Хватка что-то проворчала в ответ.
— И наконец, после всего этого, — продолжила Дымка, — настало время Хумбролла Тора и баргастов…
Хумбролл Тор высоко поднял топор и двинулся к воротам Пленника. Вожди, поплечники и поплечницы, выйдя из рядов собравшихся племён пересекли площадь по зову могучего воина.
Тротц протолкался через компанию «мостожогов» и остановился рядом.
Хватка фыркнула, глядя ему в спину.
— Он идёт на встречу со своими богами, — прошептала Дымка. — Не откажи ему в этом, капрал.
— Будем надеяться, там и останется, — ответила та. — Видит Худ, командовать он не умеет.
— А капитан Паран — умеет, — сказала Дымка.
Хватка посмотрела на спутницу и пожала плечами:
— Ну, думаю, умеет.
— Может, стоит прижать Мураша, — негромко продолжила Дымка, — и остальных, кто последнее время нёс ерунду…
— О да, прижать. А потом избить до бесчувствия. Это похоже на план, Дымка. Найди Дэторан. Похоже, у нас тоже есть личное дело, с которым нужно разобраться.
— Ну, кажется, голову ты всё-таки не отдала.

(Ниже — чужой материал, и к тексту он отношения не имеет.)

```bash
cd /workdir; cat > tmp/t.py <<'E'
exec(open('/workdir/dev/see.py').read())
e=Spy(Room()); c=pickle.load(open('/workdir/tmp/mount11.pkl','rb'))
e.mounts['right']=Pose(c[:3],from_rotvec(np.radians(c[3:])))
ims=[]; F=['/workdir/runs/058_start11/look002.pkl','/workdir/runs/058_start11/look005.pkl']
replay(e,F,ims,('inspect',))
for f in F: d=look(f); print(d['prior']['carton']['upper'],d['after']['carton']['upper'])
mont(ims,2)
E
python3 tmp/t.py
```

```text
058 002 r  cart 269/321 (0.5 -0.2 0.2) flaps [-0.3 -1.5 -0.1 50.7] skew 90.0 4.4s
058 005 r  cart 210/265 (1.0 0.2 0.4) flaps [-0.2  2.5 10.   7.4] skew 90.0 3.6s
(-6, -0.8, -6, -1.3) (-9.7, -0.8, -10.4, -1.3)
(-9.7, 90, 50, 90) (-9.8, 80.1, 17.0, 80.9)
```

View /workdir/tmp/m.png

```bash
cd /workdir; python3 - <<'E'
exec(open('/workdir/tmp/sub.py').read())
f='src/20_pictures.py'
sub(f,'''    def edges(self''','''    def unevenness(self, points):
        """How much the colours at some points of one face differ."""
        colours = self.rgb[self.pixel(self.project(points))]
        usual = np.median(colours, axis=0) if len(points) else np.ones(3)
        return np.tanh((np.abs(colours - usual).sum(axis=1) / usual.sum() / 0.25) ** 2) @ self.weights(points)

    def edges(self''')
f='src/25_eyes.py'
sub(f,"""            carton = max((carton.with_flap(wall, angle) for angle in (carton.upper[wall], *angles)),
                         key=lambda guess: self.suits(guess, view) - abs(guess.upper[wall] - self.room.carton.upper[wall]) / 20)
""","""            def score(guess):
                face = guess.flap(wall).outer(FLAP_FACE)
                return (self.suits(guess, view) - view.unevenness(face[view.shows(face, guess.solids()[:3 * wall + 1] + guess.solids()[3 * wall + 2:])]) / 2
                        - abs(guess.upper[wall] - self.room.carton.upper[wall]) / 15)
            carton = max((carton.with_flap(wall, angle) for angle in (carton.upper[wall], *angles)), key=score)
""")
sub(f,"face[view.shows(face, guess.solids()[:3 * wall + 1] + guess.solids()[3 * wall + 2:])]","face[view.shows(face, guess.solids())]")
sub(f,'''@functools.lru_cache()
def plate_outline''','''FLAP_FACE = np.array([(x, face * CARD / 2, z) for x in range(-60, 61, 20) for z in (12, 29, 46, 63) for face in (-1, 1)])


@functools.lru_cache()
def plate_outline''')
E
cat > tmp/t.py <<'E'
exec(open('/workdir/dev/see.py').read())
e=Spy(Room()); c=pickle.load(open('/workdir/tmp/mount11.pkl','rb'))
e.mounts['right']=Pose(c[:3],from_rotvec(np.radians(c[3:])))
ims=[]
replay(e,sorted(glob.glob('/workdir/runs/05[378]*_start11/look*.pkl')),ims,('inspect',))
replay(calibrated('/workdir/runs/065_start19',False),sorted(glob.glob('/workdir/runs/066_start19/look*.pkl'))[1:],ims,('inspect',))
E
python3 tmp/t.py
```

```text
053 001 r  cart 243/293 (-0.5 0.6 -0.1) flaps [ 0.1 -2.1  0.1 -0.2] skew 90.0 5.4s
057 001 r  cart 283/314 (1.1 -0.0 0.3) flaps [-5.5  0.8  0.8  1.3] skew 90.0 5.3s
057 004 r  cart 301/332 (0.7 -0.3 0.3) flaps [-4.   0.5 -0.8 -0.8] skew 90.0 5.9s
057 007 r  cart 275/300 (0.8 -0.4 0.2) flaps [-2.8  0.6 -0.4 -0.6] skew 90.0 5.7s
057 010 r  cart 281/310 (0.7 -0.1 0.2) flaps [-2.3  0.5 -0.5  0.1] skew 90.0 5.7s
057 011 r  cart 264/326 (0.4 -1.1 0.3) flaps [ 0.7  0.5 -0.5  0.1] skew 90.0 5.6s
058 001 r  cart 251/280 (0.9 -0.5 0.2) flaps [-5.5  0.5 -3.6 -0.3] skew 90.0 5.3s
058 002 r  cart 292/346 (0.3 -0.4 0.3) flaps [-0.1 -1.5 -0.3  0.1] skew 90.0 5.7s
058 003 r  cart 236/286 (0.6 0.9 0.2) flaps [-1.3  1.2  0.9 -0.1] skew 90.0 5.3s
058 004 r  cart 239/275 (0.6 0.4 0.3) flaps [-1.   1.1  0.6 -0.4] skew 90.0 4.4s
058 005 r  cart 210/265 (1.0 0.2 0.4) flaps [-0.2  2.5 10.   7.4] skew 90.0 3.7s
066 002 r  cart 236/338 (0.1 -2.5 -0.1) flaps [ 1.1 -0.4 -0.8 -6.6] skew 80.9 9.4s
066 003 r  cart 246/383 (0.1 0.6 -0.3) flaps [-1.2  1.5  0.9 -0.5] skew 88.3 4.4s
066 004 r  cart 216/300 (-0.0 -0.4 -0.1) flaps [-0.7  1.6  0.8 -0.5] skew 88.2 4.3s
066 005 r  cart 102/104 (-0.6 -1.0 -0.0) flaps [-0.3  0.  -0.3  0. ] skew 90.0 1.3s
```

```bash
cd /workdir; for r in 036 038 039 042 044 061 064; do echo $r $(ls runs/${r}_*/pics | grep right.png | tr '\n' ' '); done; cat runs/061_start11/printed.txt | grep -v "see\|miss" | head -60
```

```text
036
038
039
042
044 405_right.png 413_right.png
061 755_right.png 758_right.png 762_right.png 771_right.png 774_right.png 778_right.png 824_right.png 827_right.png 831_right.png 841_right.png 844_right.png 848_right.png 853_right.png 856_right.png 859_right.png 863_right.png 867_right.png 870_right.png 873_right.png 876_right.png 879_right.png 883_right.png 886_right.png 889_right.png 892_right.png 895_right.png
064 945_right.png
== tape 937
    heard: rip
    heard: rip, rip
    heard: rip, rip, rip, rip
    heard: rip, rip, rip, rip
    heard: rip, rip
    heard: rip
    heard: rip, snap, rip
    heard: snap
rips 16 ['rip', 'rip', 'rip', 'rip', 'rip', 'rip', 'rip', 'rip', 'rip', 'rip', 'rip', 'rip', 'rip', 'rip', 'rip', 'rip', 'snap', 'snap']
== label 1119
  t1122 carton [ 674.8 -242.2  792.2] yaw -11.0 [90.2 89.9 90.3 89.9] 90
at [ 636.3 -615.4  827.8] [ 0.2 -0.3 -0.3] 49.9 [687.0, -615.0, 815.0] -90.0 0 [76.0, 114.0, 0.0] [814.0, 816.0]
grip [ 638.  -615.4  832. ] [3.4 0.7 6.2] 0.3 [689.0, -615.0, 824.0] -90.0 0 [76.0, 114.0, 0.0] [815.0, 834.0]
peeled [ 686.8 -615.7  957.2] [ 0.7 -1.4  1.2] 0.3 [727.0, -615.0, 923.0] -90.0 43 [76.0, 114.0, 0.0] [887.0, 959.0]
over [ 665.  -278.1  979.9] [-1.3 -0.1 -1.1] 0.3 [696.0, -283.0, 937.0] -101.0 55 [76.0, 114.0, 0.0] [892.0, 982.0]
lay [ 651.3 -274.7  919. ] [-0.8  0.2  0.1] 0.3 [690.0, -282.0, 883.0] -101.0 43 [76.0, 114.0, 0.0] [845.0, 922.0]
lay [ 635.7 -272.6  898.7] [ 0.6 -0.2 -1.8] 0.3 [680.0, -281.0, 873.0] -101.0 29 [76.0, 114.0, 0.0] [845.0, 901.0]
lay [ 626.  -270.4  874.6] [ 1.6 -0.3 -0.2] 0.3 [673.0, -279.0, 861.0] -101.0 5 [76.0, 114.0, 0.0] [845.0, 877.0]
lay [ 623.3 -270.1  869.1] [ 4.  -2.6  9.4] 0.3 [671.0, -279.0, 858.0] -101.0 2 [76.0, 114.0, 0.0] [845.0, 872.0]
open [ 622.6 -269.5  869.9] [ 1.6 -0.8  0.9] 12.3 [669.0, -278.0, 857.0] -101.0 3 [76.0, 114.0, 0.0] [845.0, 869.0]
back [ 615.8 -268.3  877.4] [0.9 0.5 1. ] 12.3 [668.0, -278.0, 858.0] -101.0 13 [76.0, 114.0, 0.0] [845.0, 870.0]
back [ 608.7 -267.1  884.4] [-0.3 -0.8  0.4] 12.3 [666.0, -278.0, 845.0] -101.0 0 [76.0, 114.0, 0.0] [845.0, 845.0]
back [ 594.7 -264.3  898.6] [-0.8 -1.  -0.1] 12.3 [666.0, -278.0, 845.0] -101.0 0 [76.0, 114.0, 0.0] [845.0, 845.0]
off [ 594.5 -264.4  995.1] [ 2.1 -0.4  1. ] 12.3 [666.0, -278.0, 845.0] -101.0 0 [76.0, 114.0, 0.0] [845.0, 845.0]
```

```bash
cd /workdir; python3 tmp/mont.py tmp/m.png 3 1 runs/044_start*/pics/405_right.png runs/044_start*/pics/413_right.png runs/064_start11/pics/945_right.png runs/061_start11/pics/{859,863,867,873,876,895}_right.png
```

Хватка снова ответила ворчанием.
Дымка скользнула назад в толпу.
Личное дело. Мне нравится, как это звучит. Мы их тебе приструним, капитан. Видит Худ, это меньшее, что я могу сделать…
Острый взгляд кружившего над головами ястреба не упустил ничего. День близился к концу, тени удлинялись. Клубы пыли на западной равнине говорили об отступающих паннионцах, которых по-прежнему гнали на запад барахны Хумбролла Тора.
В самом городе тысячи баргастов двигались по улицам. Убирали мертвецов, пока племена рыли огромные ямы за северной стеной. Могилы уже начали заполняться, по мере того, как реквизированные повозки выезжали из Капастана. Долгая, отупляющая работа по уборке города началась.
Площадь внизу заполнялась фигурами — баргасты выходили из улиц и переулков, шли за Хумброллом Тором, приближавшимся к воротам Пленника. Ястреб, некогда бывший Буком, не слышал ничего, кроме ветра, придающего происходящему внизу дух торжественности и бесплотности.
Тем не менее хищник не снижался. Именно расстояние делало эту картину нормальной, только оно, с самого рассвета, сохраняло её нормальность.
Отсюда, с высоты над Капастаном, величественные драмы смерти и отчаяния уменьшались — почти до абстракции. Приливы движения, размытые цвета, грязь человечества — всё это съёживалось, сводило бессмысленность к чему-то, на удивление управляемому.
Сожжённые дома. Трагический конец невинности. Жёны, матери, дети. Отчаяние, ужас и горе, буря разрушенных жизней…
Не ближе.
Жёны, матери, дети. Сожжённые дома.
Не ближе.
Никогда впредь.
Ястреб поймал восходящий поток, взмыл в небо, глядя теперь на звёзды, оживающие по мере того, как ночь поглощала мир под небом.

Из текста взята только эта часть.